Gabon | Willy Ontsia : « ne pas reformer en profondeur l’économie reviendrait à condamner la nation »

Deux questions à Willy Ontsia, analyste financier et ancien directeur général de la Bourse des valeurs mobilières d’Afrique centrale (BVMAC).

Comment faire rentrer l’économie gabonaise dans une nouvelle ère post-pétrole ? 

Sachant que le réchauffement climatique comporte des risques pour l’avenir de l’humanité et qu’il constitue également un frein à la croissance mondiale, les firmes internationales ont considérablement accru leurs investissements alloués à la recherche et au développement des énergies renouvelables en substitution aux énergies fossiles telles que le pétrole ou le gaz. 

Selon BloombergNEF (BNEF), les investisseurs mondiaux ont engagé en 2020 un montant record de 501 milliards américains (280.470 milliards F.cfa) dans les énergies renouvelables, le stockage de l’énergie, les infrastructures pour véhicules électriques, la production d’hydrogène, les pompes à chaleur et d’autres actifs à faible émission de carbone. Ces investissements ont augmenté de 9 % par rapport à l’année précédente.

Ces statistiques financières prouvent à suffisance que le monde est en pleine transition énergétique et cela constitue un risque monétaire et financier très important pour les pays pétroliers comme le Gabon. 

Dans la pratique, la mise en production prochaine de bus, de voitures et de trains fonctionnant à l’hydrogène, la croissance exponentielle de la vente de véhicules électriques, le développement des centrales solaires et parcs d’éoliennes, constituent des signaux fort qui expriment très clairement une évolution structurelle du mode de consommation énergétique vers des sources plus écologique, durable et renouvelable. 
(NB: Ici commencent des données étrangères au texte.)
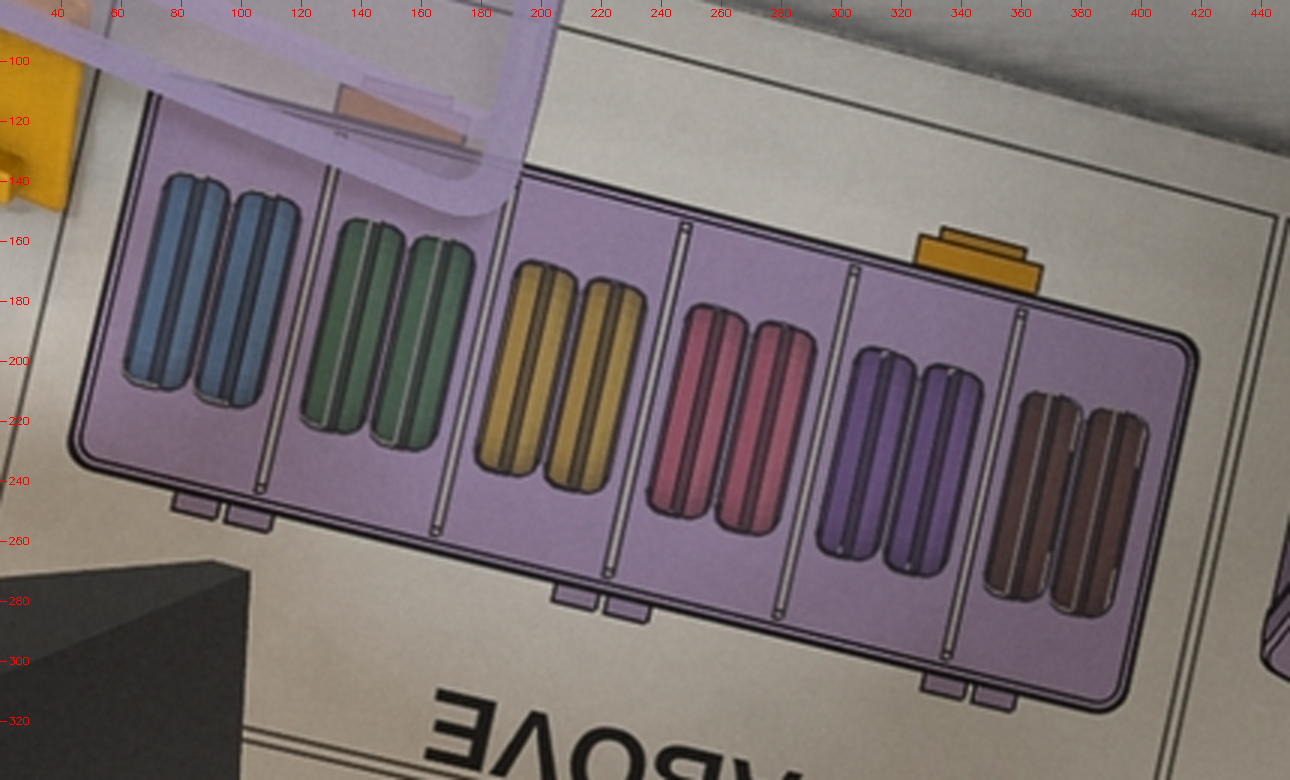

De fait, ces investissements massifs dans les actifs de transition énergétique à faible carbone auront pour résultat une baisse de la demande mondiale des énergies fossiles telles que l’or noir avec pour conséquence à terme une baisse radicale du prix du baril de pétrole.

Par conséquent, cette évolution mondiale est un challenge pour l’économie gabonaise dont le modèle de croissance repose sur une économie de rente extravertie dominée par le secteur pétrolier qui représente, en moyenne pluriannuelle, 80% des exportations en valeur, 70% du PIB national et près de 60% du budget de l’Etat gabonais.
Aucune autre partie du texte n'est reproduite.